Mijamy małe stacyjki, wioski, pola, góry. Przyroda zaczyna dominować nad cywilizacją. Wciąż mało mówimy, ale nasz horyzont już zaczyna się poszerzać.

Oprócz żebraków, naganiaczy i flegmatycznych kasjerów zaczynamy dostrzegać inne rzeczy, elementy krajobrazu, architektury, inny kąt padania światła o zachodzie, jaszczurki na ścianach, kolory domów i straganów, zapachy przypraw i owoców, odmienną od naszej gestykulacje ludzi. Zaczynamy z lubością sączyć masala czaj, czekając niespiesznie, aż pociąg ruszy ze stacyjki z przeciągłym wyciem syreny.

Hampi jest obowiązkowym punktem na drodze niemal wszystkich turystów, a jednak jakimś cudem nie czuje się tu tłoku białych ludzi i komercji.

Świątynia Virupakszy dominuje nad mieściną, która 600 lat temu była największym miastem świata, stolicą potężnego imperium WIDŻA-JANA-GARU.

Dziś zostało po niej tylko kilkanaście budowli i zakurzone ruiny ciągnące się na przestrzeni wielu kilometrów.

Chłoniemy ciepły monsunowy wiatr przemieszczając się rowerami między kolejnymi pozostałościami świątyń i pałaców. Podoba nam się to zagubienie między kamiennymi blokami historii. Rowery skrzypią, gaje bananowe szumią na wietrze, czas powoli zaczyna się wydłużać, komórki służą już tylko jako zegarki, na które coraz rzadziej zerkamy…

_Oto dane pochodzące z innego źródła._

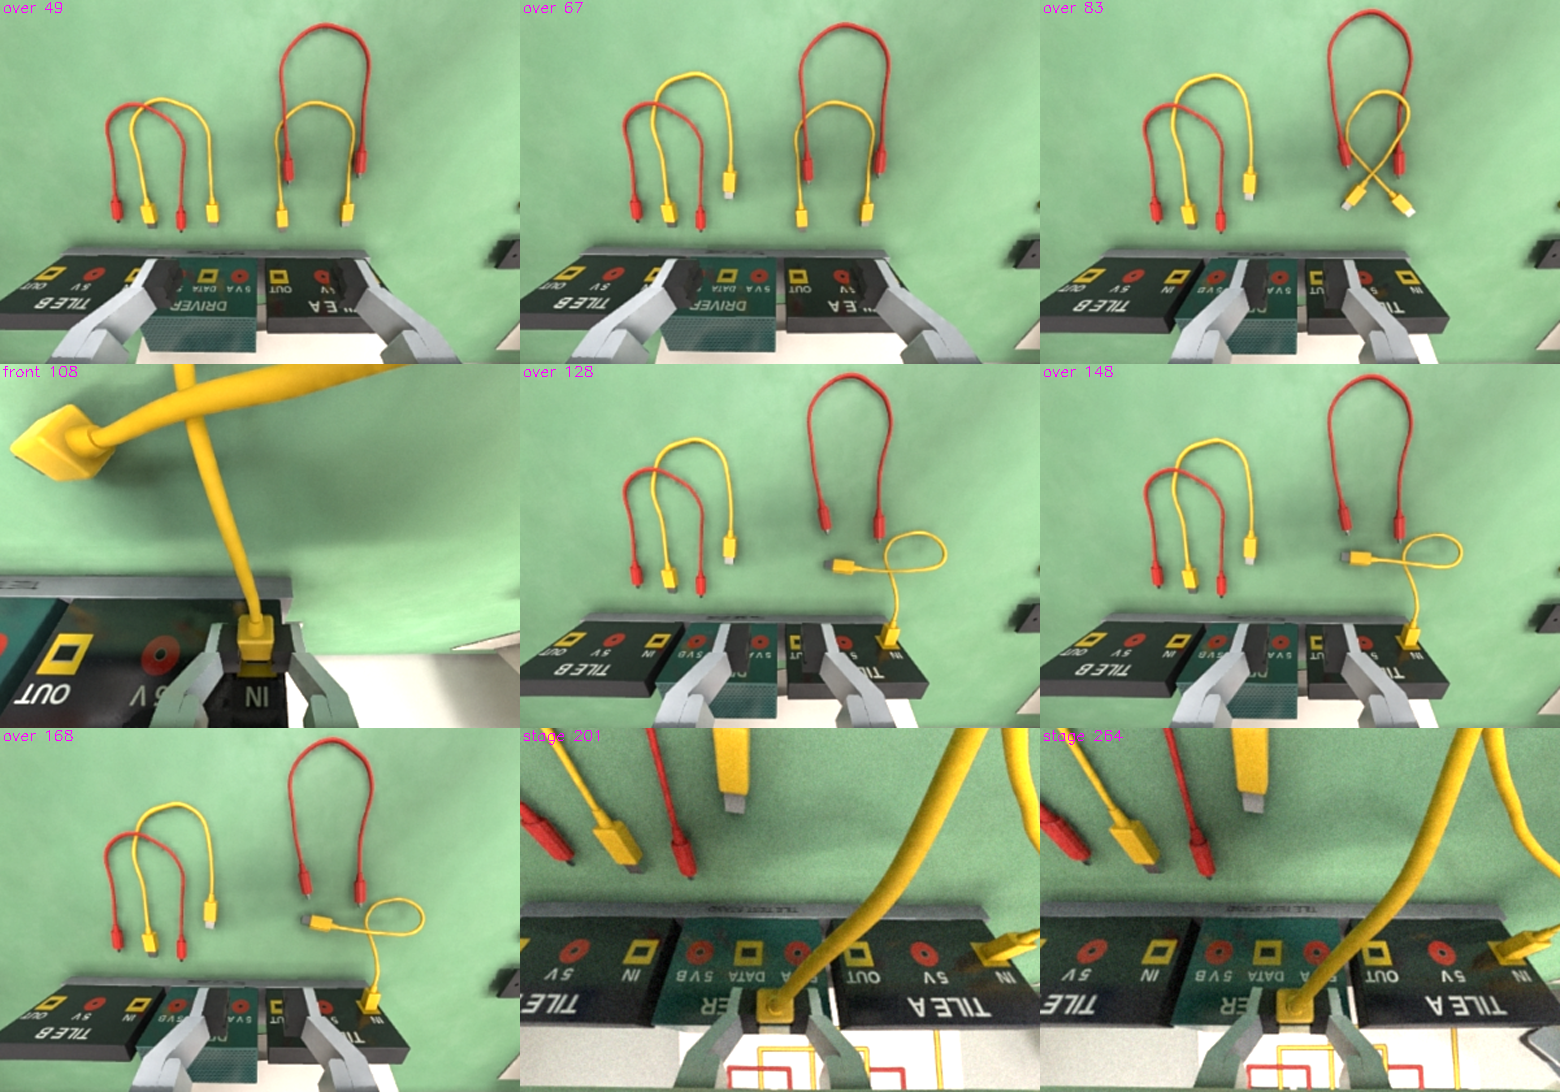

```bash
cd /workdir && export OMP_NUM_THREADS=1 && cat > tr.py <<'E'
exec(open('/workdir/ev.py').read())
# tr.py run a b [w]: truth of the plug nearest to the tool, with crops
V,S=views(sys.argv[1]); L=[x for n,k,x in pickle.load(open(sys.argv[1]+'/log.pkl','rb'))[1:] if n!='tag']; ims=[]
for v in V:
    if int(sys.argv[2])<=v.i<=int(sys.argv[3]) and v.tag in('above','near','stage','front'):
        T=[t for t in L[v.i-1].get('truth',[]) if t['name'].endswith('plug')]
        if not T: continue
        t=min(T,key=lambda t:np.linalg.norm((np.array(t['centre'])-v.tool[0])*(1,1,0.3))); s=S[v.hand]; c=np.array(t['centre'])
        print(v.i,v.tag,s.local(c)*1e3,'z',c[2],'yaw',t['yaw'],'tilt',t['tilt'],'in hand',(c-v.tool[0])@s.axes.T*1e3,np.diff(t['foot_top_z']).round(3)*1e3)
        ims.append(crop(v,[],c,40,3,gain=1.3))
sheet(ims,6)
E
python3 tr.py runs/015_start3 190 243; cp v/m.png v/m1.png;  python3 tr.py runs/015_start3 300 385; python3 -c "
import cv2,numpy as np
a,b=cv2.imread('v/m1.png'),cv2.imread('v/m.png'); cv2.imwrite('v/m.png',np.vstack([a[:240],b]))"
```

Po Hampi powoli zaczynamy mówić do kamery, komentować rzeczywistość. Przetrawiliśmy się już w pierwszym ogniu podróży. Zaczynamy żyć według reguł dyktowanych nam przez Indie.

Przed nami kolejny skok, daleki, aż do Radżastanu. Kolejne dni w pociągu pozwalają nam poznać nową dla nas porę roku – monsun.

Monsun to nie tylko okres deszczów, to stan umysłu i emocji, to ciężka zmarszczka burzowych chmur na niebie. Monsun, który daje życie, ale potrafi też topić życie, a wszystko to w gorącym, dusznym oparze podzwrotnikowych temperatur.

Skala zjawisk atmosferycznych robi na nas ogromne wrażenie. Zapewne takie same jakie na Hindusach wywarła by sroga zima w Puszczy Białowieskiej.

Naszym celem jest Jaisalemer, miasto na skraju pustyni Thar, tuż przy granicy z Pakistanem. Owiewany gorącymi wiatrami, lśniący w palącym słońcu Jaisalmer nazywany jest złotym miastem ze względu na barwę swoich pięknie zdobionych budynków.

Dla nas jest on jednak tylko bazą wypadową do najbardziej wyczekiwanej atrakcji – podróży na wielbłądach. Po długich dyskusjach, kalkulacjach cen i czasu, decydujemy się jedynie na dwa dni wielbłądziej wędrówki po pustyni. Jak się potem okazało – całe szczęście! Nie byliśmy fizycznie gotowi na dłuższy pobyt w tych temperaturach.